それくらい彼の肉体の実体感は希薄だ。あんなに存在感があるのに、どこか無機質ですらある。もちろん、怪我したり体調崩したりするから、無機質などではないのだが、まるで肉体にスペアがあるかのような振る舞いをしている。
肉体の感覚が鋭利な割には痛覚が希薄そうな感じとか、きみのボディーは一個しかないんだぞと叱りつけたいが、それでも彼は進もうとしていくのだろう。

理想という月に到達するために、今まで一体どれだけの人が落っこちてきたのか。
羽生結弦は「スポーツは残酷」であり「努力は嘘をつく」とも言う。その言葉はきっと自分自身のことだけでなく、墜落していった他者を見てきたからこそ産み出された言葉だろう。
もしかしたら、墜落していった理想像になれなかった者達がフィルターのようなものの中にたまって、そのたまった液体から絞り出された一滴が今の羽生結弦なのかもしれない。そう思わせるほどの純度と強度が、羽生結弦にはある。
そういう凝縮された何かに精神を動かされ、羽生結弦は「羽生結弦」という高い目標を掲げているんじゃないだろうか。もしかしたら、それが使命と思っているかもしれない。

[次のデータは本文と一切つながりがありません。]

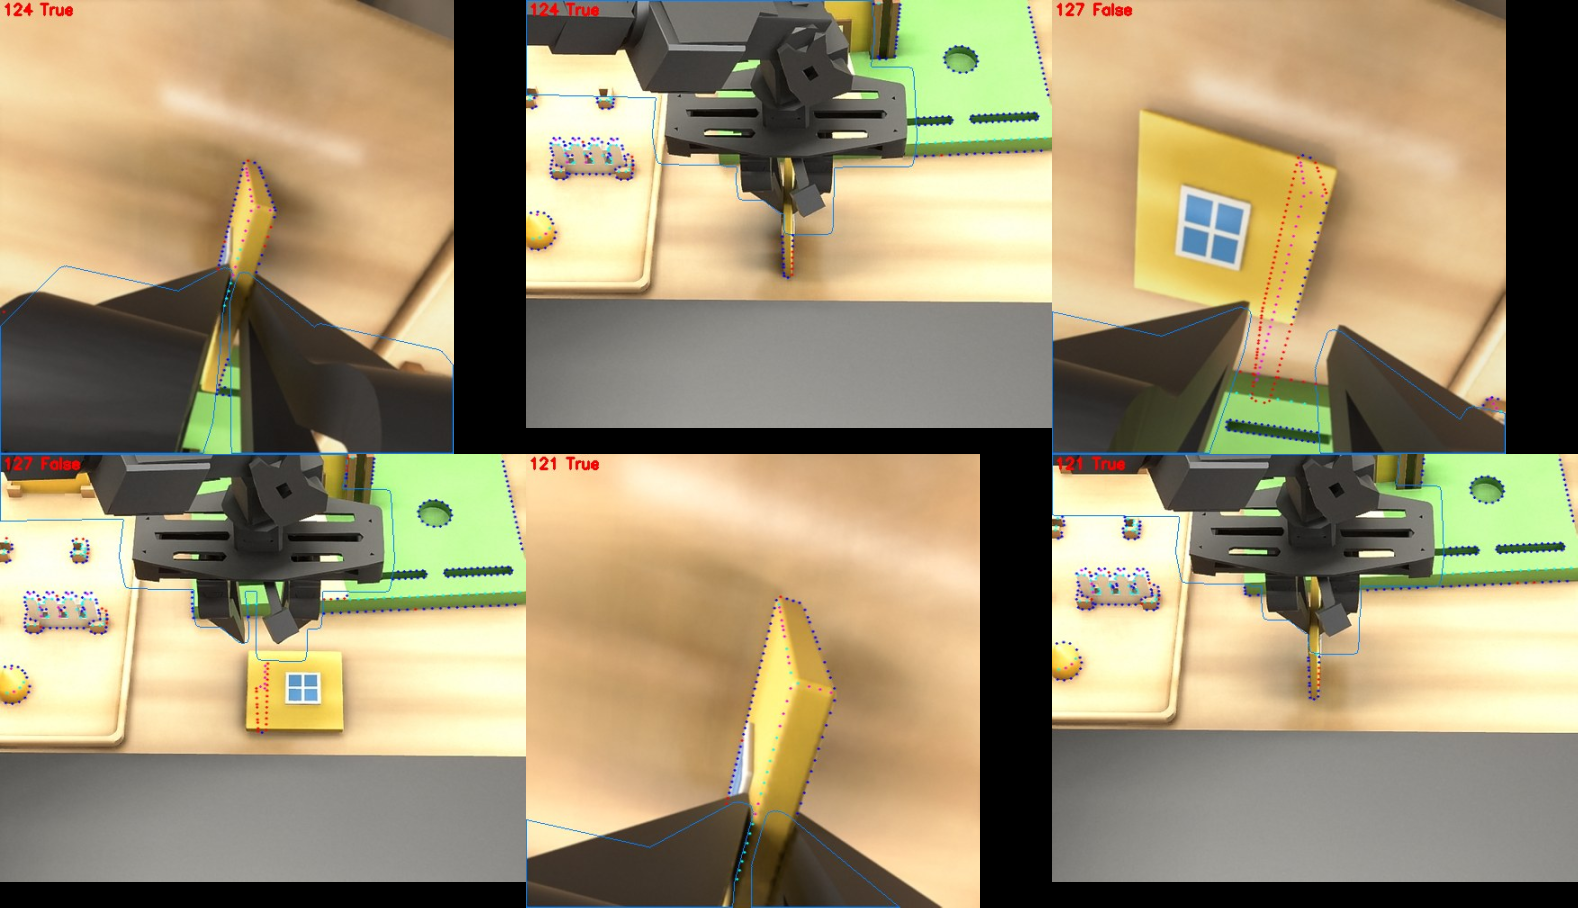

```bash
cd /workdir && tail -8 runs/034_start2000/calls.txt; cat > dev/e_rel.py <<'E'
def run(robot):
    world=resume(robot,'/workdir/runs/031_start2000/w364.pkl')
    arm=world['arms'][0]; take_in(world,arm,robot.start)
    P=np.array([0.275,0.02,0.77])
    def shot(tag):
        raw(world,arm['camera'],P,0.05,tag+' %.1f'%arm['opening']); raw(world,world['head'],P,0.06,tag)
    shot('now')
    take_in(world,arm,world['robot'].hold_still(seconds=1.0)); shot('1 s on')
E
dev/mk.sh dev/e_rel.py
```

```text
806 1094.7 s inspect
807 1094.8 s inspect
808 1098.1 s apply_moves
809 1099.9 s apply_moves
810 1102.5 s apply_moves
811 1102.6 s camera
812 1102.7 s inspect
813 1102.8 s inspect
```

再度梶井基次郎の詩に例えてしまうと、彼は「桜の樹の下には」の「桜」なのだ。
彼の美しさ・強さの下には、墜落していった他者の屍体や、あるいは彼自身の表には出ない苦悩や、精神に置いてけぼりにされた肉体の一部なんかが埋まっている。
そして、それらを吸い上げて美しく咲いている。そういったグロテスクな側面があるからこそ、羽生結弦は美しいんじゃないだろうか。

遅かれ早かれいずれ彼は月に行ってしまう。
どうかそれまで肉体が保ちますように。そして、精神が肉体を離れすぎませんように。